In Rotation: Ariel Pink’s Haunted Graffiti, Balam Acab (Review)

Some thoughts on Before Today by Ariel Pink’s Haunted Graffiti and the “witch house” music of Balam Acab.
Balam Acab

In Rotation is a regular Opus feature where I post short reviews of noteworthy music, both new and old, that I’ve been listening to lately.


Before Today by Ariel Pink’s Haunted Graffiti

Before Today - Ariel Pink's Haunted Graffiti

When I heard “Round and Round” — the first single from Ariel Pink’s Haunted Graffiti’s 4AD debut Before Today — I was floored. I initially described it as “a warmer, fuzzier version of Lansing-Dreiden fully indulging in a Hall & Oates fetish”, and I still stand by those words. “Round and Round” remains one of my favorite songs of 2010, and it really raised my expectations for the album. Sadly, Before Today — listen to the entire album here — doesn’t live up to them.

“Round and Round” is still as great a track as ever, and there a couple of tracks on Before Today (“Beverly Kills”, “Can’t Hear My Eyes”) that come close to its brilliant blend of 80’s soft rock, 70’s AM Gold, twisted lo-fi pop, and funk. However, much of the album is a muddled, incoherent, and underwhelming mess that often lacks the grace and panache that abounds in “Round and “Round.” And the insipid lyrics (“Menopause Man” being the worst offender) only makes things worse.

Part of me thinks that the album might be a grower, but I have a hard time imagining music rendered so intangible by its fixation on musical nostalgia — the entire album is essentially a constant mining of the past for ideas (which isn’t necessarily a bad thing) — having the ability or wherewithal to grow. It’s an immediate listening experience, and it either happens for you or it doesn’t. As for myself, I’ll certainly include “Round and Round” on my year-end mix, but I can take or leave the rest of the album.


“See Birds” by Balam Acab

See Birds - Balam Acab

A few weeks ago, Pitchfork ran a feature titled “Ghosts in the Machine” which looked at the “witch house” genre (which, by the way, ranks right up there with “chillwave” and “glo-fi” as silly genre names go). As a genre, “witch house” artists take dubstep and hip-hop influences, slow the beats down to a molasses-like crawl, layer on plenty of moody, psychedelic atmospherics, and send ghostly, manipulated vocals drifting through the mix. The result is music that is as eerie as it is atmospheric, but with a strangely human quality that is hard to ignore.

There are numerous artists working within the “witch house” genre — Salem, White Ring, oOoOO, Fostercare, xix — but Balam Acab is the one that really gets to me. If Burial sounds like, as one poster on Arts & Faith put it, the sound you hear “when most of the club has emptied out and the strobes and colored lighting are replaced with cold florescence”, then Balam Acab sounds like the ghosts that haunt said club attempting to communicate with the living via drum machines and laptops.

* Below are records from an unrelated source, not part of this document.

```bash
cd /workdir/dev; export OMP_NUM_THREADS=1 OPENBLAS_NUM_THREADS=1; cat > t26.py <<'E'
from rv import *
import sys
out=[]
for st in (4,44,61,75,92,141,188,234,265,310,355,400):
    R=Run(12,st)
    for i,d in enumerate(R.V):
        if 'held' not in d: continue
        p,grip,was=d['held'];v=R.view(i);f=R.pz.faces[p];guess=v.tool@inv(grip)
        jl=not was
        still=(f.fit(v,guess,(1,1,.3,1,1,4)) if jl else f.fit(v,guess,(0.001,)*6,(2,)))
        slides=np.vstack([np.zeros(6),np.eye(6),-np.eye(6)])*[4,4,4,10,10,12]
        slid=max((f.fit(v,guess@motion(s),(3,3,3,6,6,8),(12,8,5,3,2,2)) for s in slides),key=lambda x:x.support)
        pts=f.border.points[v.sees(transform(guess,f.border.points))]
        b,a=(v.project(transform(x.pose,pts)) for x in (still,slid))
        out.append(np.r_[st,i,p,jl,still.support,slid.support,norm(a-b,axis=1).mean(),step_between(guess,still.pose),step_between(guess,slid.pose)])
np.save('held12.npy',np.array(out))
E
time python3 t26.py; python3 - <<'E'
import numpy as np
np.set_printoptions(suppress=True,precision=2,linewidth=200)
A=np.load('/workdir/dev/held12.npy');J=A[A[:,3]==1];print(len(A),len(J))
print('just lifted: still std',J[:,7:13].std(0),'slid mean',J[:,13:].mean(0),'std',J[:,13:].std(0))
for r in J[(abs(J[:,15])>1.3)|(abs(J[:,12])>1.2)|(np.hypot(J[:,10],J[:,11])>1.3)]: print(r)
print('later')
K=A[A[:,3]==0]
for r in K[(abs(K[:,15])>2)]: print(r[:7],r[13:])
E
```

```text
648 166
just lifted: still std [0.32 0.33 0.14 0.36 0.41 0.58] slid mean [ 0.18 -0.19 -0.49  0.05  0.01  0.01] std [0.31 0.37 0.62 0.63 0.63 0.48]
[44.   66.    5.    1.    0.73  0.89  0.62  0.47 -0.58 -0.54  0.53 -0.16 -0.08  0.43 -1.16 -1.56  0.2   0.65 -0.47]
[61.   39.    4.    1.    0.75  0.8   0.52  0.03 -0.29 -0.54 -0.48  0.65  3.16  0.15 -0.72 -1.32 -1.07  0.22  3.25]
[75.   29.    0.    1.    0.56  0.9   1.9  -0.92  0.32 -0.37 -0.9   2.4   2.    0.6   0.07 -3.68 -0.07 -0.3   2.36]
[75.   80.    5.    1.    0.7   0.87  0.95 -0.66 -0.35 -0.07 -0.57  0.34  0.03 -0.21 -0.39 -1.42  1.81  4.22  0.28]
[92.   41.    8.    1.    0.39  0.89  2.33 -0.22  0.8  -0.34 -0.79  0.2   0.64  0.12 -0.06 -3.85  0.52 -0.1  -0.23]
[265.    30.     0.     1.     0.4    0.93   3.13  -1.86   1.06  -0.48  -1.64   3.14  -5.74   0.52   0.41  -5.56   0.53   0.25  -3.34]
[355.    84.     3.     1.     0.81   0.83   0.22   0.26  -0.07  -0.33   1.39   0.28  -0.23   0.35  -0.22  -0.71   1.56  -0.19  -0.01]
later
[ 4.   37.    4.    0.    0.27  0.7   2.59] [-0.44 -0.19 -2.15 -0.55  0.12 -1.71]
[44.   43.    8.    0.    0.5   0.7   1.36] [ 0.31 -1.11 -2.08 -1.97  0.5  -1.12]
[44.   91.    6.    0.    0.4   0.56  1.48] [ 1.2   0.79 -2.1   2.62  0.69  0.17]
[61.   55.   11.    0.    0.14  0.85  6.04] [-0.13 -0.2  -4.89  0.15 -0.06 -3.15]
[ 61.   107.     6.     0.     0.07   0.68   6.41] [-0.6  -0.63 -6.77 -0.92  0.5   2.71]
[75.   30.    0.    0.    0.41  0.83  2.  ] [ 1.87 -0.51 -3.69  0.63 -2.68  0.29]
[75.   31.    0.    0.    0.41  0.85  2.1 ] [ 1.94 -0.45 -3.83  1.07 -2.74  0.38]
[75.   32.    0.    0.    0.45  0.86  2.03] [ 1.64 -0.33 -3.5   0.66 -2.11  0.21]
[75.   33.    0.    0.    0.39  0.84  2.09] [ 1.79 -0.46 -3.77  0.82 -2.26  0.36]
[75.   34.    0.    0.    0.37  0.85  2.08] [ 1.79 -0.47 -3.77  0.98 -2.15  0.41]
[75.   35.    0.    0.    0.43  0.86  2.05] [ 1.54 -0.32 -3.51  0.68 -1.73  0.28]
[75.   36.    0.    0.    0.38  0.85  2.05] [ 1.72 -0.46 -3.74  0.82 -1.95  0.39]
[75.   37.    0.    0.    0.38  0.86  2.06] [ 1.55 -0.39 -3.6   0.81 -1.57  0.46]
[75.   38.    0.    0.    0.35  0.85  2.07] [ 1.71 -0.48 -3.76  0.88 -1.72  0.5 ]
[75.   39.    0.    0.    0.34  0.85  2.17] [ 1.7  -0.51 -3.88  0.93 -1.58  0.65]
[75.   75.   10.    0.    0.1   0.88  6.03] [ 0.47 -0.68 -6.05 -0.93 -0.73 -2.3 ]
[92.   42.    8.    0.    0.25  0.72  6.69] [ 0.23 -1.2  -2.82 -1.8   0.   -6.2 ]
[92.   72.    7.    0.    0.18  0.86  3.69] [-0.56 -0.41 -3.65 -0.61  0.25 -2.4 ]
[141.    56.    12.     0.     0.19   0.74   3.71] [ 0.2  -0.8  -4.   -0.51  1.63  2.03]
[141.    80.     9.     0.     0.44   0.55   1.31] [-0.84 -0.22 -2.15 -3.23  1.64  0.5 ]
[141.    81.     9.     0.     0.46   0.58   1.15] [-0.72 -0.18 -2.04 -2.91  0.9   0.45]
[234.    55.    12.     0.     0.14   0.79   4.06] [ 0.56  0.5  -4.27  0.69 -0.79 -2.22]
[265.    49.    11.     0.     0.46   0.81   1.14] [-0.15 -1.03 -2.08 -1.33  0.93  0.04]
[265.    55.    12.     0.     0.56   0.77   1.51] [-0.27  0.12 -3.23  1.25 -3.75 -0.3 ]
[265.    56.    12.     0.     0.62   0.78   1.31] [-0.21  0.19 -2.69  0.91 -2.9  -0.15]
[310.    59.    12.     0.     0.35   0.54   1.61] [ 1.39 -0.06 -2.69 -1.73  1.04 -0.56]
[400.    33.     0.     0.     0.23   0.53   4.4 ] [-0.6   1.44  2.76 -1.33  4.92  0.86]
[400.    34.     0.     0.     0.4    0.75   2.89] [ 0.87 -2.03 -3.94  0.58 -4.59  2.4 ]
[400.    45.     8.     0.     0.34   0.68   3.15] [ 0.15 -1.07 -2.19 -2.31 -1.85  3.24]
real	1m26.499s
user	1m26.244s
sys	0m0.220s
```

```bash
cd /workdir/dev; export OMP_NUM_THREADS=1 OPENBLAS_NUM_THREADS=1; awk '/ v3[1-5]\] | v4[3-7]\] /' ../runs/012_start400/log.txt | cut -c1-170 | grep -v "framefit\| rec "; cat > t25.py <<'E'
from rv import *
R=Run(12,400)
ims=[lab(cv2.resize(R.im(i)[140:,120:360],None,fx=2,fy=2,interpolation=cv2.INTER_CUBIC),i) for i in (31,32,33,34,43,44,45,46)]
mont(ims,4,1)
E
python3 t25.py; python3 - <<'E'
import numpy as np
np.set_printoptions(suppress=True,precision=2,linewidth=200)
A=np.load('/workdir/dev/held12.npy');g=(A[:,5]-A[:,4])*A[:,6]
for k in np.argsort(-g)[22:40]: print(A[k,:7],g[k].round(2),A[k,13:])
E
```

Whereas other “witch house” artists often seem to be trying too hard to be creepy/ominous/whatever, Balam Acab’s music contains a grace and poignancy amidst the darkness that makes it more affecting than evil. “See Birds” (listen to it here) sounds like it was recorded about a mile beneath the surface of the ocean, and it moves with the sort of slow-motion grace that accompanies underwater movement. At the same time, there’s a fragility in the tweaked vocals and exotic dulcimer-esque tones implying that the water pressure is threatening to slowly crush the proceedings to nothing — which only adds to the track’s haunting immediacy.